Thromboelastography also known as TEG is a serum laboratory test that determines coagulation of blood. Blood clotting is called hemostasis and is an active, extremely complex process, involving many interacting factors including clotting, fibrinolytic proteins, activators, inhibitors and cellular elements (Eitel, 2012). It can help in determining if a patient may have a clotting factor or anemia by looking at clot strength and fibrinolysis. The test is usually utilized for surgery and anesthesia and does not replace other serum coagulation tests such as prothrombin time (PT,INR) or partial thromboplastin time (aPTT). TEG is able to assess platelet function, clot strength, and fibrinolysis where these other tests cannot.
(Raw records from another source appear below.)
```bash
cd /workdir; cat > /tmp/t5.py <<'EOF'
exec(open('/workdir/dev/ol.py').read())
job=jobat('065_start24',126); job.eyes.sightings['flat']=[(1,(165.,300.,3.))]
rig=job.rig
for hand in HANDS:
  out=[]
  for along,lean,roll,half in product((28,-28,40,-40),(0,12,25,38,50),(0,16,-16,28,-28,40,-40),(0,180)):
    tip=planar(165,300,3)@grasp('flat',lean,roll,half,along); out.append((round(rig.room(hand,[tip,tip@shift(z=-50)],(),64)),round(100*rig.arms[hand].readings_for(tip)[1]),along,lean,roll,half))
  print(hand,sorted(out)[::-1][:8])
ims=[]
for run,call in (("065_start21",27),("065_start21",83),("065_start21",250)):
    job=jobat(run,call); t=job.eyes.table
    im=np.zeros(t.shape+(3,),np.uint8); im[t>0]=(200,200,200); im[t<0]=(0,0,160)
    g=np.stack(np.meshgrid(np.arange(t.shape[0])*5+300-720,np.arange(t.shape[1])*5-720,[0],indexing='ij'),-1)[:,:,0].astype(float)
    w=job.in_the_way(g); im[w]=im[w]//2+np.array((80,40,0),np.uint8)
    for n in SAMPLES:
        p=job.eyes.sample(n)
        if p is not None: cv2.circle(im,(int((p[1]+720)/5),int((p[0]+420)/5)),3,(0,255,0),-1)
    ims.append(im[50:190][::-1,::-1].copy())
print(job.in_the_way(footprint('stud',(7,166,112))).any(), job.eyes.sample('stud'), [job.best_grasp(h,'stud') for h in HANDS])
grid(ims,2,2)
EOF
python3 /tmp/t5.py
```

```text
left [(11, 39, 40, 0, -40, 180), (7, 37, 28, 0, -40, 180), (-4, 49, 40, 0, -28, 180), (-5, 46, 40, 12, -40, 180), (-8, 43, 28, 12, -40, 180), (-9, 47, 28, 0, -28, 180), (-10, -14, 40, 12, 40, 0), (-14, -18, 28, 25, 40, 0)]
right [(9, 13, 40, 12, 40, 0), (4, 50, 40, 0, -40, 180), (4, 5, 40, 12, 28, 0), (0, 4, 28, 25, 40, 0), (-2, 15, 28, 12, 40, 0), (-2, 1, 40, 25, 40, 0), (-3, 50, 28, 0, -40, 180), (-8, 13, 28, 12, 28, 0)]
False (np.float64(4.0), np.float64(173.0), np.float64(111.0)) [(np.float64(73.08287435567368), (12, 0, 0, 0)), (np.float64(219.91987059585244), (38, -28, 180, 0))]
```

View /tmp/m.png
Hemophilia A is a disorder in which the blood doesn’t clot normally due to the lack of blood clothing factor VIII. Hemophilia A is also known as the ‘Classic Hemophilia.’ According to the CDC, hemophilia will occur in approximately 1 in 5,000 live births. It is called classic hemophilia due to the fact that this hemophilia is four times more common as hemophilia B. This disorder is mainly a hereditary bleeding disorder which is caused by an inherited X linked recessive trait. Some acquired forms do exist as well, largely in older patients, due to autoantibodies directed against factor VIII. The defected gene is located on the X chromosome. And it results from a heterogeneous mutation in factor VIII gene that maps for Xq28.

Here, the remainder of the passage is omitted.